Patching Compliance – What parents need to know?

Parents must be totally committed. You and your child must adjust to the idea and the reality of wearing an eye patch. It is crucial that you commit to the fact that your child will wear an eye patch. By the tone of your voice and your attitude, you convey to your child that there are no options and that you – the parents – will be in charge of the patch. As with many other difficult situations with children, the three most important ingredients to success are patience (to deal with your child’s behavior caused by the their the anxiety caused by patching), persistence (to accomplish the patching goals), and support (for you and your child from your spouse, other family members, and from relatives and friends).

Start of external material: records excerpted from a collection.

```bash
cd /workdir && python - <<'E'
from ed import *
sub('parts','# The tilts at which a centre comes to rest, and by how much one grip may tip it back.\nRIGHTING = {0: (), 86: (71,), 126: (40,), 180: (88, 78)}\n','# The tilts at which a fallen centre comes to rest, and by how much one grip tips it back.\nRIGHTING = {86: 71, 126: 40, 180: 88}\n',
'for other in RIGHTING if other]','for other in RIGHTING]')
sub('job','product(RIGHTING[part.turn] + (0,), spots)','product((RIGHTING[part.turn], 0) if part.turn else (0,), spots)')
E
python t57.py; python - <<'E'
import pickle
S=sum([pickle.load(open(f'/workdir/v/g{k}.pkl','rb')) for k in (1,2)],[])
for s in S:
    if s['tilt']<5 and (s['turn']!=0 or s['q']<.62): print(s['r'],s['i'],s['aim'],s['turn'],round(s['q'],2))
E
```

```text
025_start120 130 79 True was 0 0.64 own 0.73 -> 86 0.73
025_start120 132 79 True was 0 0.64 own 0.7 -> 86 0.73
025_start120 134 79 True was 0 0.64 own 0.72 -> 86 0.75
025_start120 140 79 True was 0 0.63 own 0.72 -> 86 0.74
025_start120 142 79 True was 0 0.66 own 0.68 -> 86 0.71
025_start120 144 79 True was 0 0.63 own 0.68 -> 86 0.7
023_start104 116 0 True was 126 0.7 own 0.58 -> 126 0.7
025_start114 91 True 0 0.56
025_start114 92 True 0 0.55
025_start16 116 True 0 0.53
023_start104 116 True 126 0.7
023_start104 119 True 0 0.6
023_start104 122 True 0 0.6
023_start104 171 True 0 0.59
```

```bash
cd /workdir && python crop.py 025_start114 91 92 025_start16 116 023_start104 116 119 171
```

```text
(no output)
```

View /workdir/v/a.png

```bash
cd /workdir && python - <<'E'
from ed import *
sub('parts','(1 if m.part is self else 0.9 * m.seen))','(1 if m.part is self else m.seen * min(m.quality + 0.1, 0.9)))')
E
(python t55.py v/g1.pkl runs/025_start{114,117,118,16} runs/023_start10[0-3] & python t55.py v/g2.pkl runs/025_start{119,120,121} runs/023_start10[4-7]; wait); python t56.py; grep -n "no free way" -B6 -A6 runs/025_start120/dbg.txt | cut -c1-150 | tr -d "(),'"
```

What may you expect from amblyopia therapy?

Your efforts now are likely to result in good (if not normal) vision in the (once) weaker eye for the rest of your child’s life. Dr. Burke has been through amblyopic therapy with thousands of patients. The overwhelming number have had excellent results. But you – the parents – must be committed and have perseverance to help your child achieve the best vision result possible.

What types of patches are available?

Patches are of two types: adhesive patches applied directly to the skin and one-sided, slide-on cloth covers used with eye glasses. “Pirate” patches with elastic ties or occluders that clip on the glasses are not recommended.

What if, while wearing the patch, the child has an unusual Head position?

The cause of an unusual head position (head tilt or head turn) while patching is almost always due to peeking around the patch to use the better eye. Obviously this type of “patching” would be of no benefit to the amblyopic eye and this type of behavior must be stopped. A different or improved adhesive patch may help avoid peeking.

What if you need restraints?

If restraints are necessary, custom designed pediatric arm splints are available from MEDI-KID Company at 888-463-3543 or on-line by clicking here.

What activity precautions should be taken?

The vision in the amblyopic eye may be quite poor for a while after beginning the patching therapy, so extra precautions should be taken on stairs, playgrounds, bike rides, etc.

What instructions are there for patching?

Dr. Burke will give you instructions on how to treat amblyopia, but it is up to you, the parents, and your child to carry out this treatment. Children do not like to have their eyes patched, especially since they have been depending on the good eye, that is now being patched, to see clearly. But as a parent, you must convince your child to do what is in their best interest. Successful treatment depends on your commitment and involvement as well as your ability to gain your child’s cooperation. Parents play a very important role in determining whether their child’s amblyopia will be improved.

Is there an alternative to patching?

As an alternative to patching, eyedrops may be prescribed to “penalize” or blur vision temporarily the focusing ability in the stronger eye which forces the child to use the amblyopic eye.

Does eye drop therapy work for everyone?

Not all children benefit from the eye drop treatment for amblyopia.

What happens when the vision is maximized in the amblyopic eye?

Once vision has been improved, less hours of maintenance patching or less frequent use of the penalizing eye drops may be required to keep the vision from slipping or deteriorating.